= Human Rights Awards (Australia) =

Australian awards granted for achievement in the field of human rights

The Human Rights Awards are a series of awards for achievements in the field of human rights in Australia, bestowed by the Australian Human Rights Commission at the Human Rights Day Ceremony in December in each year.

==History==
The Human Rights Awards were established in 1987 by the then Human Rights and Equal Opportunity Commission (HREOC) "to recognise the contributions of individuals across the nation who made it their life's mission to champion human rights, social justice, and equality for all". The award began as an event to recognise human rights in film, television and literature, but as of 2021 covers a wider spectrum. Of the original categories, only the Human Rights Medal has endured.

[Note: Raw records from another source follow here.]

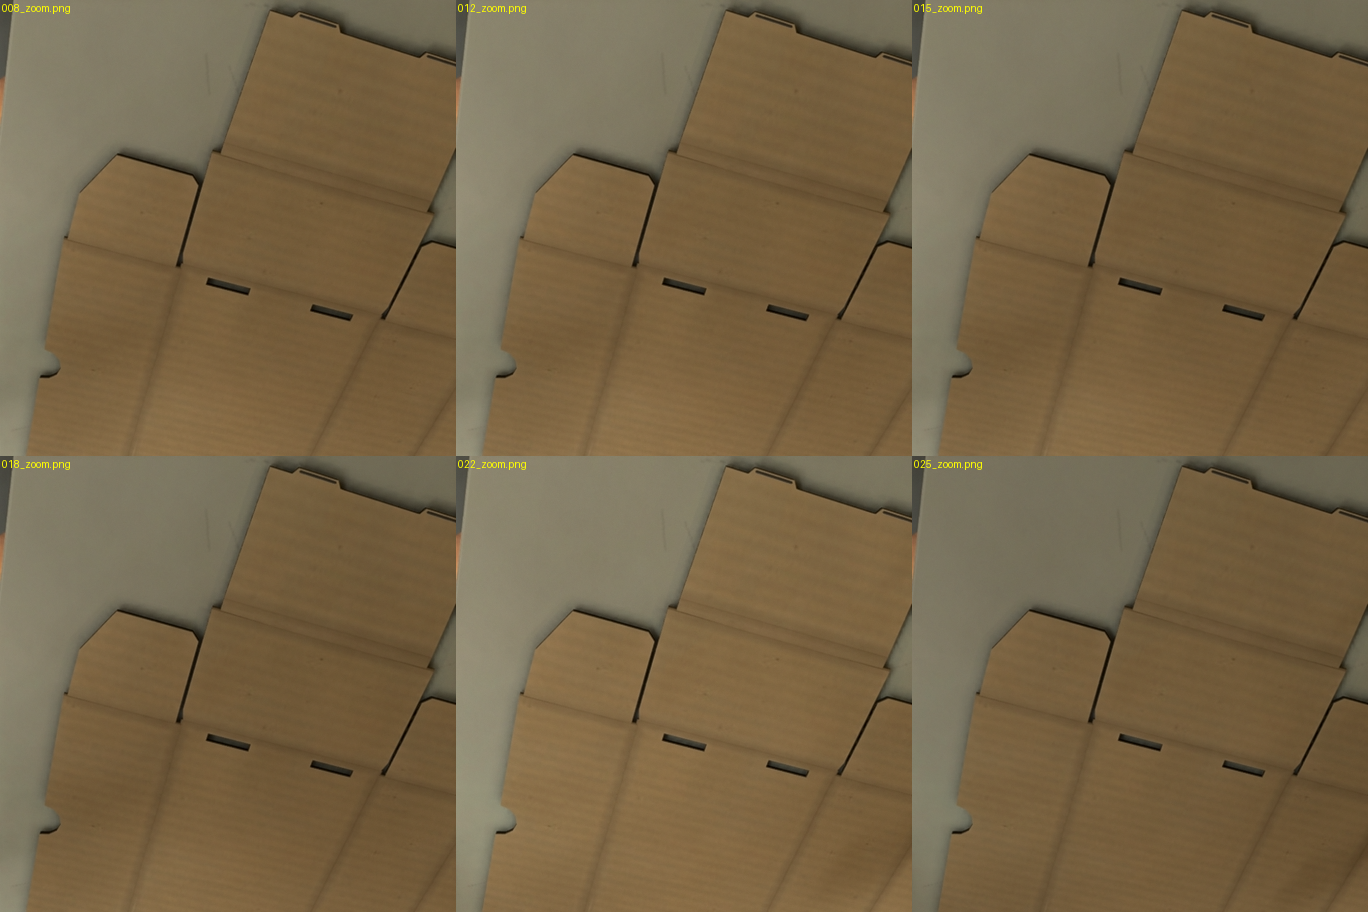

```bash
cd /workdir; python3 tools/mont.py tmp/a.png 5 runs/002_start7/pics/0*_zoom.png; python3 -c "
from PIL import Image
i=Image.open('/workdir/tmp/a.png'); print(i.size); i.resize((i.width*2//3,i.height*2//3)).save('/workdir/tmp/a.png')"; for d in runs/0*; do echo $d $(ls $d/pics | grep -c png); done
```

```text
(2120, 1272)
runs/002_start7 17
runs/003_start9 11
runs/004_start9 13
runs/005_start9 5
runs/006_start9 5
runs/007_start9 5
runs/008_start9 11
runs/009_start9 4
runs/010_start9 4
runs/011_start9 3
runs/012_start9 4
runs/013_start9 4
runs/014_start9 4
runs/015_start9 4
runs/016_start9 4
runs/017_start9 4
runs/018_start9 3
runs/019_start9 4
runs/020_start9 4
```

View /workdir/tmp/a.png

In 2020, owing to the COVID-19 pandemic in Australia, instead of the awards ceremony, ten "Human Rights Heroes" were recognised as finalists, including the Torres Strait 8 and Corey Tutt.

=== Past categories===
In 1990 categories included:

- Poetry Award
- Drama Award
- Prose Award
- Film Award
- Songwriting Award
- Television Drama Award
- Television Documentary Award
- Radio Documentary/ Current Affairs Award
- Metropolitan Newspapers Award
- Regional Newspapers Award
- Magazines Award

The Literature Award, Print and Online Media Award, Radio Award, and Television Awards were discontinued in 2015.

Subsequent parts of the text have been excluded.